Птицы посмелее и посильнее защищают потомство активно. Орлы, случается, нападают на тех, кто рискует по скалам приблизиться к их гнезду. Известного немецкого орнитолога сова лишила глаза, когда он пытался заглянуть в дупло.
«Всяка тварь, даже и воробей, становится смелым, защищая чадо свое», — написано в старой книге. На Северском Донце я наблюдал, как зайчиха, поднявшись на задние лапы, отгоняла ворон, обнаруживших в траве ее выводок. Сами вороны вроде бы беспричинно, случается, в начале лета атакуют людей. Причина есть — вы приблизились к слетку-птенцу, затаившемуся где-то поблизости.
Животные сильные защищают потомство решительно и отважно. К лосихе в лесу опасней всего приблизиться в мае, когда рядом с ней на тонких ножках покачивается рыжеватый малыш. Очень опасна встреча с медведицей, возле которой бегают медвежата. Они еще несмышлены, к человеку их может влечь любопытство. Смертельно рискует тот, кто решил с медвежатами поиграть или, хуже того, их пленить.

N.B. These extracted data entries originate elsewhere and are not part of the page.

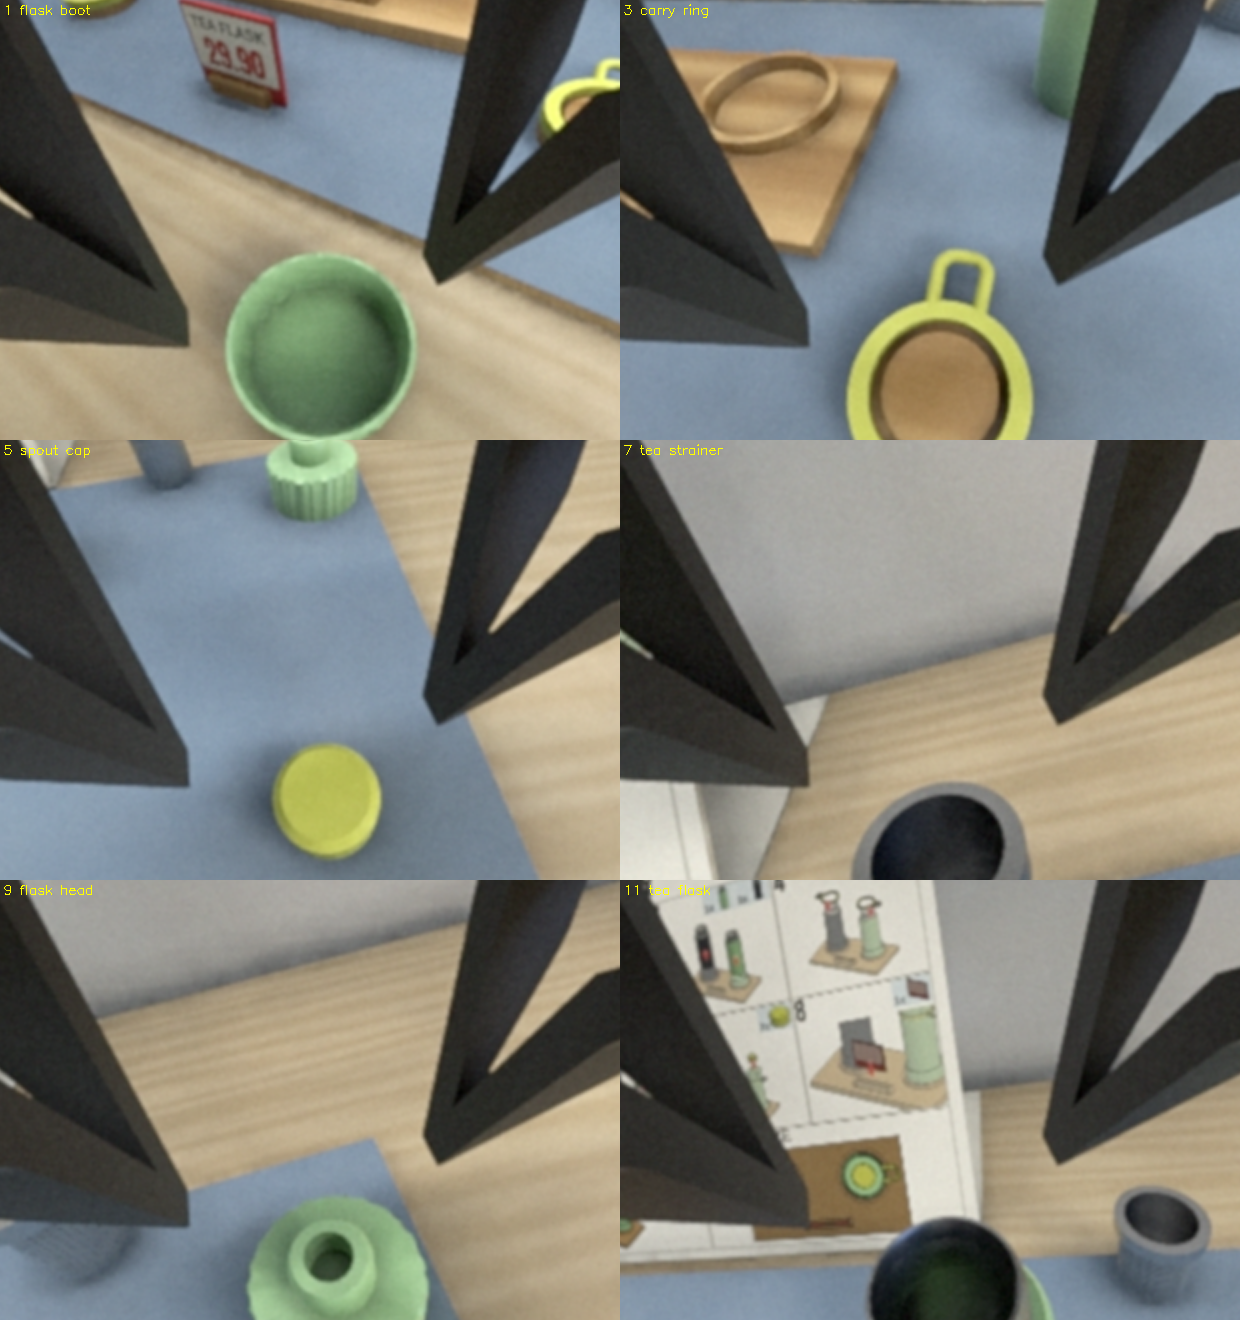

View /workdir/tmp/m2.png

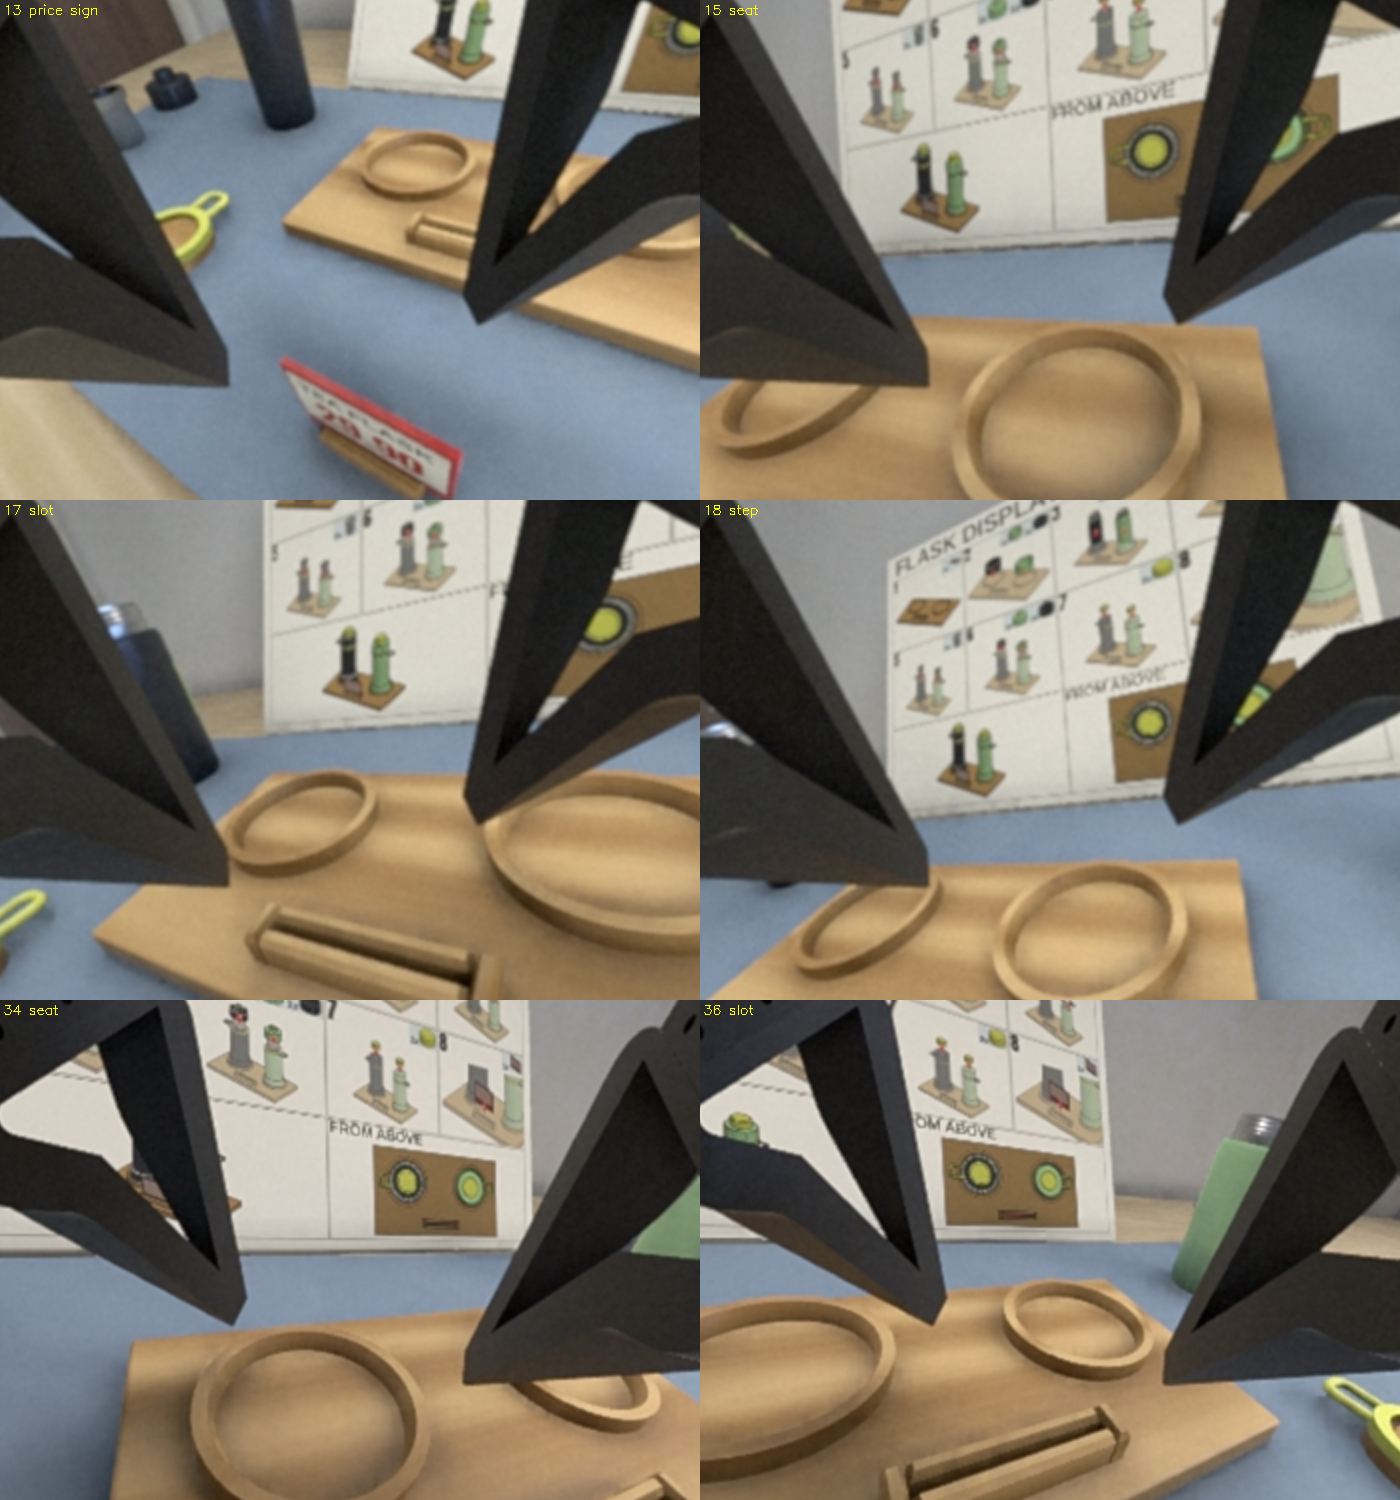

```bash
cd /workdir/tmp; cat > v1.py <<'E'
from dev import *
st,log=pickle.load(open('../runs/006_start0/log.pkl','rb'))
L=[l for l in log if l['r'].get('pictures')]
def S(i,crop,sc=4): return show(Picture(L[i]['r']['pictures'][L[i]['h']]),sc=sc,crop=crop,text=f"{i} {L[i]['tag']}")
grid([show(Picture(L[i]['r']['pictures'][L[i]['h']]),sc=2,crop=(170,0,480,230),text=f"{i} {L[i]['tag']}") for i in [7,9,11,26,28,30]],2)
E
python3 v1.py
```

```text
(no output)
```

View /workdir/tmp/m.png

Парадоксально, но никакой опасности не подвергается охотник, обнаруживший логово волка. Он спокойно забирает волчат в мешок.
Волчица, находясь поблизости, будет это все наблюдать, но даже и голоса не подаст, так велика боязнь человека. Правда, волчица сделает все возможное, чтобы логово не было обнаружено — она выберет для него малодоступное место либо, напротив, дерзко поселится недалеко от человеческого жилья, но не задерет овечку вблизи и вообще не будет вблизи охотиться. А если заметит, что логово обнаружено, ни минуты не медля, перетащит волчат в запасное жилище.